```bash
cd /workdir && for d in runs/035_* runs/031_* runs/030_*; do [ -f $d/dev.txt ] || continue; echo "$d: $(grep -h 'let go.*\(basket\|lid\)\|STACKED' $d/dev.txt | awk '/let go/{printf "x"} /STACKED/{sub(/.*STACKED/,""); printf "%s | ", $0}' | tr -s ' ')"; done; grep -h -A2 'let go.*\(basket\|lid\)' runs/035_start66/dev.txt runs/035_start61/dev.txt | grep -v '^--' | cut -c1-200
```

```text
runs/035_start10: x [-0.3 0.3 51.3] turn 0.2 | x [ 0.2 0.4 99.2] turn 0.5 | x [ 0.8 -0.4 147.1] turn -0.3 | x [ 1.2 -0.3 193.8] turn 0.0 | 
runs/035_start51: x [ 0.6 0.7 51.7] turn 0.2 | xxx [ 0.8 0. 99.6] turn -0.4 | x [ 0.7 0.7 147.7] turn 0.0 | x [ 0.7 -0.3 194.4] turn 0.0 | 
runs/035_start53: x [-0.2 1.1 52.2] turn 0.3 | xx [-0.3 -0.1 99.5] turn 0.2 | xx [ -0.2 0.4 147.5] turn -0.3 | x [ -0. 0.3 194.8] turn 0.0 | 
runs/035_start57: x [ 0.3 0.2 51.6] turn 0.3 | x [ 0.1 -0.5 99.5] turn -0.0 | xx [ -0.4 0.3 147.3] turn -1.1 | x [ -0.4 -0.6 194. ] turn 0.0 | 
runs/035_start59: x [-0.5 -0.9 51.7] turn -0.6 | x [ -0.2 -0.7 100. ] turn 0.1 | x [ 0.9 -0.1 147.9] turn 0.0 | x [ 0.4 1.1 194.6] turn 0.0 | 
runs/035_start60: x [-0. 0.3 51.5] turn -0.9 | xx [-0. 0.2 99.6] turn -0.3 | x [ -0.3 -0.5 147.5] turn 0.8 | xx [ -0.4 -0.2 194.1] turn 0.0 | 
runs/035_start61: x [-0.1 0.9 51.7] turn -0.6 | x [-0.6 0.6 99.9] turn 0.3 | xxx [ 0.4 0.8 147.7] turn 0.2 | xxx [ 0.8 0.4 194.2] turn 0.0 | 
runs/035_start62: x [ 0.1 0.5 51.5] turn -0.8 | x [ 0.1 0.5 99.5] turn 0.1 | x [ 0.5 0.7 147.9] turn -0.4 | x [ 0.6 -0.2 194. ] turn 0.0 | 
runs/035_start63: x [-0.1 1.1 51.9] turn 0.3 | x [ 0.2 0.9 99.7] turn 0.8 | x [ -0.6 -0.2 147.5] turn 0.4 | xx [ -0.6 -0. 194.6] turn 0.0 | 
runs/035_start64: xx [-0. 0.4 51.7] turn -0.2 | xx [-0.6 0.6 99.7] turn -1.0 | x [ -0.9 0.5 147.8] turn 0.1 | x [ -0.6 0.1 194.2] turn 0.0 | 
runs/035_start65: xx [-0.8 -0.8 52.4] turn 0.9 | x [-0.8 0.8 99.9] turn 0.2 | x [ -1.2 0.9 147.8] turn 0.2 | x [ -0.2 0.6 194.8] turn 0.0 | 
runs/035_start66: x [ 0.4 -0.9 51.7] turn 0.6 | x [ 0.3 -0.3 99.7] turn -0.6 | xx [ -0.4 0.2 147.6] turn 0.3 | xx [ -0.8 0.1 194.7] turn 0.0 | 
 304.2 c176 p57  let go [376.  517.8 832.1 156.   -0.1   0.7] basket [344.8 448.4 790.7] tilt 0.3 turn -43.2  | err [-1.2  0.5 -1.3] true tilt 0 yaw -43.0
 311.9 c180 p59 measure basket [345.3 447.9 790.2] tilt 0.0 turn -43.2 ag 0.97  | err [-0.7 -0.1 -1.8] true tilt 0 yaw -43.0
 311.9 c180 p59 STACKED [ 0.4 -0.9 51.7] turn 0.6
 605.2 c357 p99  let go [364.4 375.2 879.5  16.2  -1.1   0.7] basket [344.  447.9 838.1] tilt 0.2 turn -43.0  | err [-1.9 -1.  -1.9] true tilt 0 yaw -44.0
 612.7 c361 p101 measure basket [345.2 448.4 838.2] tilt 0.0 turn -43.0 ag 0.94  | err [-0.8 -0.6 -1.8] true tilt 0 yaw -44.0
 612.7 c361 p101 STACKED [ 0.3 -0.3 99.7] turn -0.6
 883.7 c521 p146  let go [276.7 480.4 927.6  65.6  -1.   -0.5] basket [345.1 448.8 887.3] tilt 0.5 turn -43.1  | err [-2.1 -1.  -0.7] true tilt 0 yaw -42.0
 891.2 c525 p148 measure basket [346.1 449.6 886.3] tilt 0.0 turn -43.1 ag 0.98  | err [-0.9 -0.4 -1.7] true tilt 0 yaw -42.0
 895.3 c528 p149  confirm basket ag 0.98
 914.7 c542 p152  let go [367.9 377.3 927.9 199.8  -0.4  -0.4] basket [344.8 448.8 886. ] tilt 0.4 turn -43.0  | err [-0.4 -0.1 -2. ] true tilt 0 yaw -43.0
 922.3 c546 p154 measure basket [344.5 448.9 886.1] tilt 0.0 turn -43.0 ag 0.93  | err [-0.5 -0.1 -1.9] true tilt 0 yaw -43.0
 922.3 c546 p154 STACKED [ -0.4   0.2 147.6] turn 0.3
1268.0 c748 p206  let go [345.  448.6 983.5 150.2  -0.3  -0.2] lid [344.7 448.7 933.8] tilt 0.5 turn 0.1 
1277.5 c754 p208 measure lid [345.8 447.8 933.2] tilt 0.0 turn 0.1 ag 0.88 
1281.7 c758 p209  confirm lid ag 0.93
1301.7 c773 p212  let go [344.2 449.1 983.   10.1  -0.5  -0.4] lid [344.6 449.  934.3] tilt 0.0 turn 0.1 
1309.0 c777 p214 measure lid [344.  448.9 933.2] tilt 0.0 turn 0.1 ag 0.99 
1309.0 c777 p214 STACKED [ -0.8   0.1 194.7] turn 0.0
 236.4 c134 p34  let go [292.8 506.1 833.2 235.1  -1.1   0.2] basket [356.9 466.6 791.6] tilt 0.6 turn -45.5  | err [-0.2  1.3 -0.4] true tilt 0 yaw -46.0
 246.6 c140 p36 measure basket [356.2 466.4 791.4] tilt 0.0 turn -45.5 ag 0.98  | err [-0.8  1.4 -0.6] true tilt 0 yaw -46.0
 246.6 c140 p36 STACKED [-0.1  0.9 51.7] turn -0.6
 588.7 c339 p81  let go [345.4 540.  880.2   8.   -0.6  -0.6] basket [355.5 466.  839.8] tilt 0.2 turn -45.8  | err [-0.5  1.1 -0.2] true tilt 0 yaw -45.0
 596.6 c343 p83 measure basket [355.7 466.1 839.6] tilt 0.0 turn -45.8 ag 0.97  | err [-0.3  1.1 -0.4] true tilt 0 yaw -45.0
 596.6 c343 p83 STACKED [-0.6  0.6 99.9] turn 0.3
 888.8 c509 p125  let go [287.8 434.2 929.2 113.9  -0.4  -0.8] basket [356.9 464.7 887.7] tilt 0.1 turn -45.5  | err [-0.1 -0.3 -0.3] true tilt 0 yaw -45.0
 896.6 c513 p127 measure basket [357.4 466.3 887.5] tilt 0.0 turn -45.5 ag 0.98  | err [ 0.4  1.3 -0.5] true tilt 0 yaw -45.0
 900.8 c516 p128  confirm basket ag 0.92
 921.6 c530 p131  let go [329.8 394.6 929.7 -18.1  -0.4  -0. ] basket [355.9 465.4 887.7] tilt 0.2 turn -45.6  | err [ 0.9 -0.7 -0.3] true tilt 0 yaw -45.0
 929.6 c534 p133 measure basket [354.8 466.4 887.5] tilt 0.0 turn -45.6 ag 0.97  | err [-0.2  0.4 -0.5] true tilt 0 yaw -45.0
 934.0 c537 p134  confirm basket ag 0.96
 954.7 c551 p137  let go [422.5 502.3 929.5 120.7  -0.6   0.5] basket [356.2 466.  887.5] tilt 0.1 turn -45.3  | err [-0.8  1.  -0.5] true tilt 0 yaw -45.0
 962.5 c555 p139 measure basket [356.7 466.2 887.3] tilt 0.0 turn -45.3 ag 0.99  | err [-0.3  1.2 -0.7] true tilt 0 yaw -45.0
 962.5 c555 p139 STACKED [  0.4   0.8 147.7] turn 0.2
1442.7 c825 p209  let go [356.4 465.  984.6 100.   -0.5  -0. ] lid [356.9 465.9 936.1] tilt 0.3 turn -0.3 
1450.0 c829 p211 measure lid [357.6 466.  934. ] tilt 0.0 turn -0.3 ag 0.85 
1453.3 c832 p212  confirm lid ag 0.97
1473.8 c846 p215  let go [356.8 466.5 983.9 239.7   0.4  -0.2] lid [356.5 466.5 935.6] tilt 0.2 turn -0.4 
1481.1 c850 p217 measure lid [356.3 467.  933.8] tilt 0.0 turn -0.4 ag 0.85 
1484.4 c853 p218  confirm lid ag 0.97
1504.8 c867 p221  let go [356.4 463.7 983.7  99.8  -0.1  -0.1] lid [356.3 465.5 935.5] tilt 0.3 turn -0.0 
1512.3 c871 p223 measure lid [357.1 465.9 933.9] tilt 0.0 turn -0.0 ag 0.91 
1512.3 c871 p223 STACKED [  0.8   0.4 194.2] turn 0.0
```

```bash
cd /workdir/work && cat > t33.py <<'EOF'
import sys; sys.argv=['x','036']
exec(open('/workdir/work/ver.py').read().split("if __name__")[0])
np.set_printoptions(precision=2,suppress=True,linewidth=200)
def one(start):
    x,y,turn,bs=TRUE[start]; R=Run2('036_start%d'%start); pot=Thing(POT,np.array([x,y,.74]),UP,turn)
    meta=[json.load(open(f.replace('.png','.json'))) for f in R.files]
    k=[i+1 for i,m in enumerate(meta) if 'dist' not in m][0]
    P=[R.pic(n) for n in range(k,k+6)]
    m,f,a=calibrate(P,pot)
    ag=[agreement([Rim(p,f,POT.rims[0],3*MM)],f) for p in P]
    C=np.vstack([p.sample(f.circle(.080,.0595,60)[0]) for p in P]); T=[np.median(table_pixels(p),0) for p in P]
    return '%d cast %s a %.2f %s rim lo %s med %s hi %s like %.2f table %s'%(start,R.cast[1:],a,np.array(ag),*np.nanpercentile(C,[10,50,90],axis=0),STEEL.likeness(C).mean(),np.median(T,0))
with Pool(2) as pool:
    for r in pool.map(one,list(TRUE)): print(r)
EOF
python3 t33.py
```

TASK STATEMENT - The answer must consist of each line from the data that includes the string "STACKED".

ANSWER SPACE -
cd /workdir && for d in runs/035_* runs/031_* runs/030_*; do [ -f $d/dev.txt ] || continue; echo "$d: $(grep -h 'let go.*\(basket\|lid\)\|STACKED' $d/dev.txt | awk '/let go/{printf "x"} /STACKED/{sub(/.*STACKED/,""); printf "%s | ", $0}' | tr -s ' ')"; done; grep -h -A2 'let go.*\(basket\|lid\)' runs/035_start66/dev.txt runs/035_start61/dev.txt | grep -v '^--' | cut -c1-200
 311.9 c180 p59 STACKED [ 0.4 -0.9 51.7] turn 0.6
 612.7 c361 p101 STACKED [ 0.3 -0.3 99.7] turn -0.6
 922.3 c546 p154 STACKED [ -0.4   0.2 147.6] turn 0.3
1309.0 c777 p214 STACKED [ -0.8   0.1 194.7] turn 0.0
 246.6 c140 p36 STACKED [-0.1  0.9 51.7] turn -0.6
 596.6 c343 p83 STACKED [-0.6  0.6 99.9] turn 0.3
 962.5 c555 p139 STACKED [  0.4   0.8 147.7] turn 0.2
1512.3 c871 p223 STACKED [  0.8   0.4 194.2] turn 0.0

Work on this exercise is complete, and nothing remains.